For more from Marko Papic, don’t miss his presentation, “Geopolitics for Investors, with Caitriona MacGuinness, CFA, at the upcoming CFA Institute European Investment Conference on 15 and 16 November 2020


In the turbulent year 2020, Marko Papic’s book, Geopolitical Alpha: An Investment Framework for Predicting the Future provides some reassurance. Papic posits that investors can prepare for upcoming events and beat the market while they’re at it — a bold claim, especially in times like these.  

The book’s central idea is a framework for geopolitical forecasting. Papic, who is partner and chief strategist of Clocktower Group, an alternative investment asset manager based in Santa Monica, California, urges us to cast aside information from politically connected people, media reports, and about politicians’ motives. He says these only distract from the real factors determining how events unfold. According to Papic, it’s the measurable constraints facing policymakers that determine the future, and these constraints deserve our full attention.

I emailed Papic for more insight into this approach to geopolitical forecasting and to get his views on current events.
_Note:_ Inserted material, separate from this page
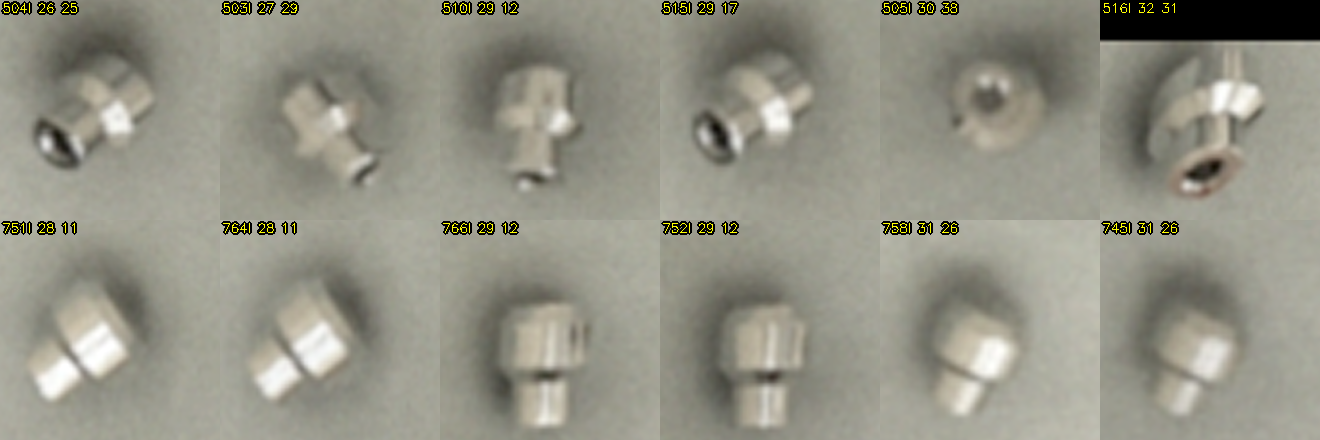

What follows are his lightly edited answers.

CFA Institute: Why did you decide to write a book explaining how you analyze geopolitics in an investment-relevant manner? Aren’t you eroding your advantage by sharing your methodology?

Marko Papic: First of all, I never really thought I would have the time to write a book. I have been producing ~4,000 words of macro research per week since about 2009. That leaves very little time to gather your thoughts in a book! However, my partner at Clocktower Group — and an accomplished author of Inside the House of Money and  The Invisible Hands — Steve Drobny encouraged me to put all my thoughts on a page. When you have someone who has gone through the process trailblaze the path for you, it is really easy to walk down the road. I mean really easy.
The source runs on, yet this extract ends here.